Adaptor ligation: We prepared a connection 3′adaptor system (TruSeq Small RNA Sample Pre Kit, Illumina, San Diego, CA, USA) utilizing the following reaction conditions: 70°C for 2 min; 28°C for 1 h; 28°C for 15 min. Then, we added the 5′adaptor mix system with the following reaction conditions: 70°C for 2 min; 28°C for 1 h.

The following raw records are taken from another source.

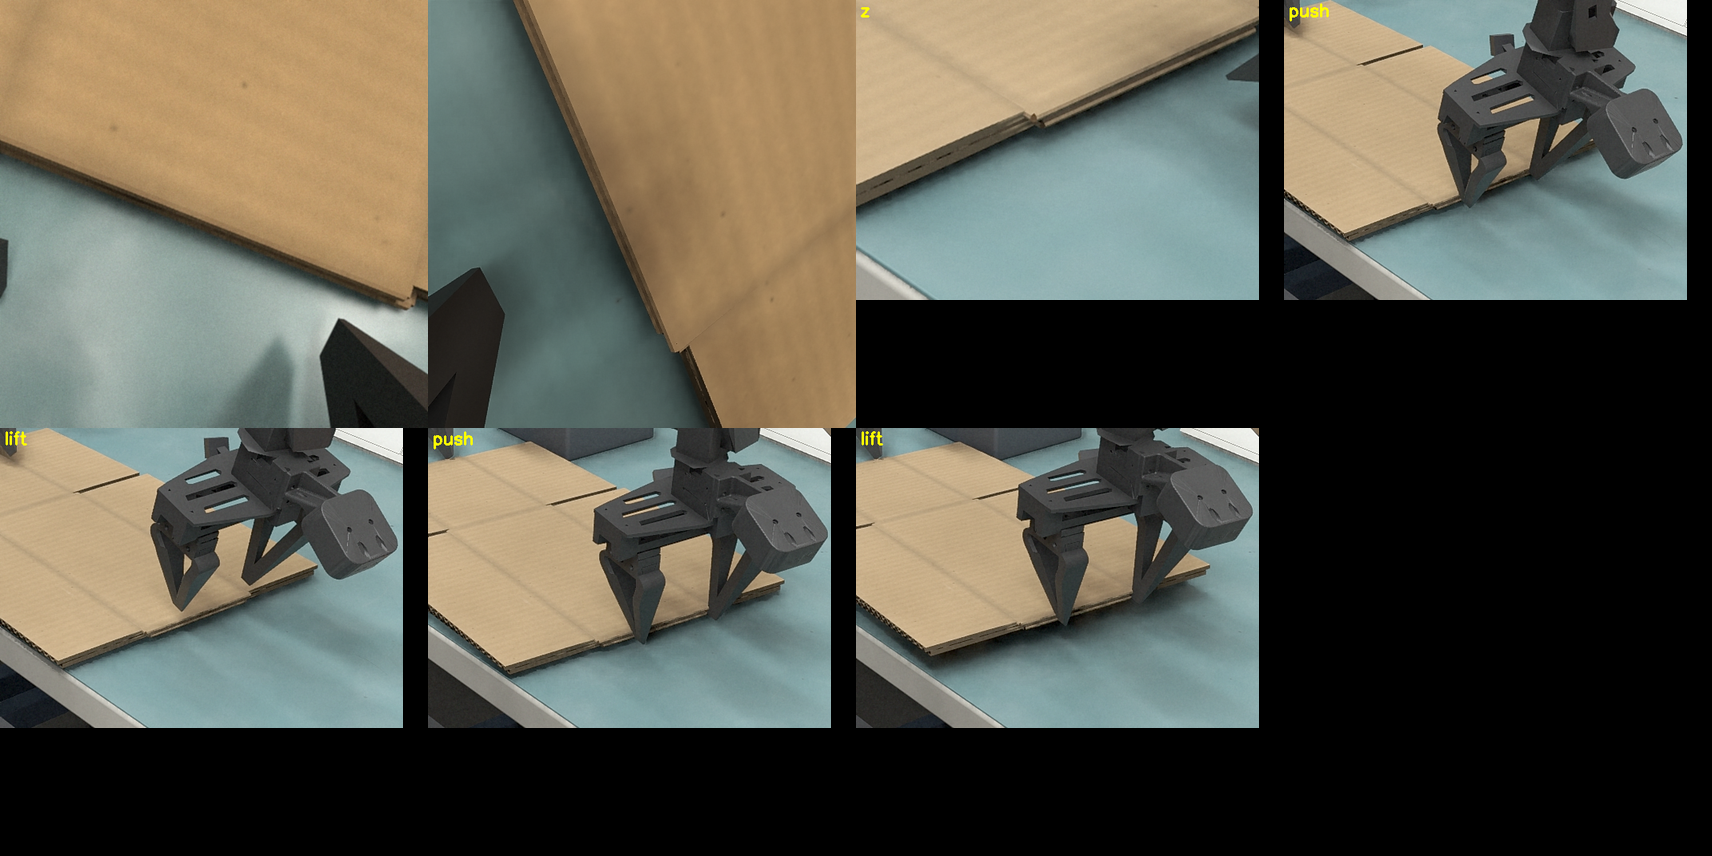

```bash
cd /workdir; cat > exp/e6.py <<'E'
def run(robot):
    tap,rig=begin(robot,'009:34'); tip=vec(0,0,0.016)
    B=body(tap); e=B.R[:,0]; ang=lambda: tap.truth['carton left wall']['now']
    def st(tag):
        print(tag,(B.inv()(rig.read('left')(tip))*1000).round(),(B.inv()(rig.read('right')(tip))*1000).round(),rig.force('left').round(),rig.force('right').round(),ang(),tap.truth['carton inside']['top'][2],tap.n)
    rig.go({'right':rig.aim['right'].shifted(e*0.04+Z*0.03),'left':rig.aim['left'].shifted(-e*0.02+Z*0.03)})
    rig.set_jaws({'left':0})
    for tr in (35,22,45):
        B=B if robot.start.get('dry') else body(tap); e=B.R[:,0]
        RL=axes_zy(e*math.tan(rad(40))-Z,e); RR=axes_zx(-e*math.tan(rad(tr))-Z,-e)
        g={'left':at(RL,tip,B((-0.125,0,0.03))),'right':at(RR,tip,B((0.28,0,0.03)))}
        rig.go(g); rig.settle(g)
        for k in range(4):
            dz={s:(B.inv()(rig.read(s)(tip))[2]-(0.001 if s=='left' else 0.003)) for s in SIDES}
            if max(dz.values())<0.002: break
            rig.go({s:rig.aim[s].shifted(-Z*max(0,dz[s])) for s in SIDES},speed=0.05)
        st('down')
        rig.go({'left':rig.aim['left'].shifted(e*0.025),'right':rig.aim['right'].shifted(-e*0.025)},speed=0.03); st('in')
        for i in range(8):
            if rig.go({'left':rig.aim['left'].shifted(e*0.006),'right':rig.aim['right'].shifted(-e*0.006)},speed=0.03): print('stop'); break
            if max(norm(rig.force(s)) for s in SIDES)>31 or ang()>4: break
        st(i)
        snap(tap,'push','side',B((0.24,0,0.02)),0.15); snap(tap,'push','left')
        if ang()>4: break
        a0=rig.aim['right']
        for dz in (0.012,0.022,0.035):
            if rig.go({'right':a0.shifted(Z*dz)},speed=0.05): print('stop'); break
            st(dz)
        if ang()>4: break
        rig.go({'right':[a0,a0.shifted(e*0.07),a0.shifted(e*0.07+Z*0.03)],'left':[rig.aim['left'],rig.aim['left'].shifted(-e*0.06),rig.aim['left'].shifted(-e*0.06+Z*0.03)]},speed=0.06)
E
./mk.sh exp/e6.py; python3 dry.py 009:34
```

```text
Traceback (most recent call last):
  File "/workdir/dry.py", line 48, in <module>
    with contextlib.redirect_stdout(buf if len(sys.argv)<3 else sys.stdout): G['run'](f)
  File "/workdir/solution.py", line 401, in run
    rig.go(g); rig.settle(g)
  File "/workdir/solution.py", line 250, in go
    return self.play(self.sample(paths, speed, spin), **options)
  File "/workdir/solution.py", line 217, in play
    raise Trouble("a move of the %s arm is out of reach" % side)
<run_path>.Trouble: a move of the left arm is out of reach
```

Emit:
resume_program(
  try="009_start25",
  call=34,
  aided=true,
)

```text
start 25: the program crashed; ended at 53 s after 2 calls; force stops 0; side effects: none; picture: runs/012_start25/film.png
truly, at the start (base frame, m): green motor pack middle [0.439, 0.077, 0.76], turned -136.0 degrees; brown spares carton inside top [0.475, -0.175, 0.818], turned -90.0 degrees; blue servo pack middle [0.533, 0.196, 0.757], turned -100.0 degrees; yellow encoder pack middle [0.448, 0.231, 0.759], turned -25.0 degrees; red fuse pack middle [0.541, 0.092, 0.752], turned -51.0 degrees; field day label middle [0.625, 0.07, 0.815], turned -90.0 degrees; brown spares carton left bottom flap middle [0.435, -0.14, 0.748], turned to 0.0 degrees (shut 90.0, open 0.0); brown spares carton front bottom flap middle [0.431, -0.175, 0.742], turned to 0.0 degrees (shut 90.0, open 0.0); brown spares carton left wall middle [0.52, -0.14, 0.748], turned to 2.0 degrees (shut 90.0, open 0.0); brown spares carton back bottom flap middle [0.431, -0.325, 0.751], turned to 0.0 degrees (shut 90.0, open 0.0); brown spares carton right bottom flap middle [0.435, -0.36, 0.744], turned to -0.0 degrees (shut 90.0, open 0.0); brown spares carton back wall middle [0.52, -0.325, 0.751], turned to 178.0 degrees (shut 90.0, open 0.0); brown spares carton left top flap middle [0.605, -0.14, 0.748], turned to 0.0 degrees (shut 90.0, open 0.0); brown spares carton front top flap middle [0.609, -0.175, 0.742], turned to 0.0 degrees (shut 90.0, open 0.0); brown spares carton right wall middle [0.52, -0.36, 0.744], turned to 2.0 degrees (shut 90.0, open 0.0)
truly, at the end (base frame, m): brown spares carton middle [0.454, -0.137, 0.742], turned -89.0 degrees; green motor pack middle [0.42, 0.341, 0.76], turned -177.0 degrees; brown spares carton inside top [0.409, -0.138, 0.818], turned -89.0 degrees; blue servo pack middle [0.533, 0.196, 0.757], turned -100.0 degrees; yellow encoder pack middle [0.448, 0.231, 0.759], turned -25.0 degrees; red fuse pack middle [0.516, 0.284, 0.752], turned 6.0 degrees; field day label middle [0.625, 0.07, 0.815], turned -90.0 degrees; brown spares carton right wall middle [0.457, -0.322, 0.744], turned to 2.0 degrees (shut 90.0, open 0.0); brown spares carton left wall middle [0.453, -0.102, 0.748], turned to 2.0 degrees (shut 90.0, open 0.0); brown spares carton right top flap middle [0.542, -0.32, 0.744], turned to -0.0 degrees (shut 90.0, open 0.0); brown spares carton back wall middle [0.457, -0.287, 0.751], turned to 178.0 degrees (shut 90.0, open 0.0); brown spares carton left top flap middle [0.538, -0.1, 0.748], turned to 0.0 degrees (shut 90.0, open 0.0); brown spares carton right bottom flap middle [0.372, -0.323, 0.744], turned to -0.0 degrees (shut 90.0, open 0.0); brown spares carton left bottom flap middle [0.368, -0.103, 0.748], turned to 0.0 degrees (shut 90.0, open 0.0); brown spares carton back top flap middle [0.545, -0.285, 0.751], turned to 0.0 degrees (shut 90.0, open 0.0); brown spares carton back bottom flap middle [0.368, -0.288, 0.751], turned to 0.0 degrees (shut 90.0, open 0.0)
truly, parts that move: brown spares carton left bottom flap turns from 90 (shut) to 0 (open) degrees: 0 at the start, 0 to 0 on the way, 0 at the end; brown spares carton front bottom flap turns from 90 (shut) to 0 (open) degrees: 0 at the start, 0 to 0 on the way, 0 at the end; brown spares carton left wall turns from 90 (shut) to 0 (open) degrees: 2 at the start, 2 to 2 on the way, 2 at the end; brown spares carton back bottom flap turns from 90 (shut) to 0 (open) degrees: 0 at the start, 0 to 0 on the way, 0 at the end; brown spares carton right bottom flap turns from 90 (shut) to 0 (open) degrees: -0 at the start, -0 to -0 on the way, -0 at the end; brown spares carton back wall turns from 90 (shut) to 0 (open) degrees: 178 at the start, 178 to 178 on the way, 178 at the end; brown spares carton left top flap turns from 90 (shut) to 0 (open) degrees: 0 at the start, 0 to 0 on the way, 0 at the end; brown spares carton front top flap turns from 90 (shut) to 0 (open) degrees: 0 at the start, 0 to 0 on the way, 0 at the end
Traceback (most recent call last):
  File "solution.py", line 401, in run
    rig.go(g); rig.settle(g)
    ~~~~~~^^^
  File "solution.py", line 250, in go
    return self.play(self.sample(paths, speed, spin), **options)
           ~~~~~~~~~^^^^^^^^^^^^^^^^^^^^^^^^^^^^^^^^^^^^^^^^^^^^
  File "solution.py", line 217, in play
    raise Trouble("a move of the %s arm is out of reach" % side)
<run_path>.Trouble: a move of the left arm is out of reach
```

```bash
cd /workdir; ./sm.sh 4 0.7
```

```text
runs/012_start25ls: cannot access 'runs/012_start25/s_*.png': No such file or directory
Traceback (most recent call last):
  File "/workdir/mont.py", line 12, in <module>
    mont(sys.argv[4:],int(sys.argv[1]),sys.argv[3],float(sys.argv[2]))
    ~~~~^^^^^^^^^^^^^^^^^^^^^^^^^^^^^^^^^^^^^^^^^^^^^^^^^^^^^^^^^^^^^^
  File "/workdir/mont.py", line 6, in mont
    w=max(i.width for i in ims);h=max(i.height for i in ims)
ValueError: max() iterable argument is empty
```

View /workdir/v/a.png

RT-PCR: We prepared the first strand master mix and super script II (Invitrogen) reverse transcription (reaction condition: 70°C for 2 min; 50°C for 1 h); this was followed by several rounds of PCR amplification with PCR primer cocktail and PCR master mix to enrich the cDNA fragments (reaction conditions: 98°C for 30 s; 11 cycles of 98°C for 10 s, 60°C for 30 s, 72°C for 15 s; 72°C for 10 min; 4°C hold).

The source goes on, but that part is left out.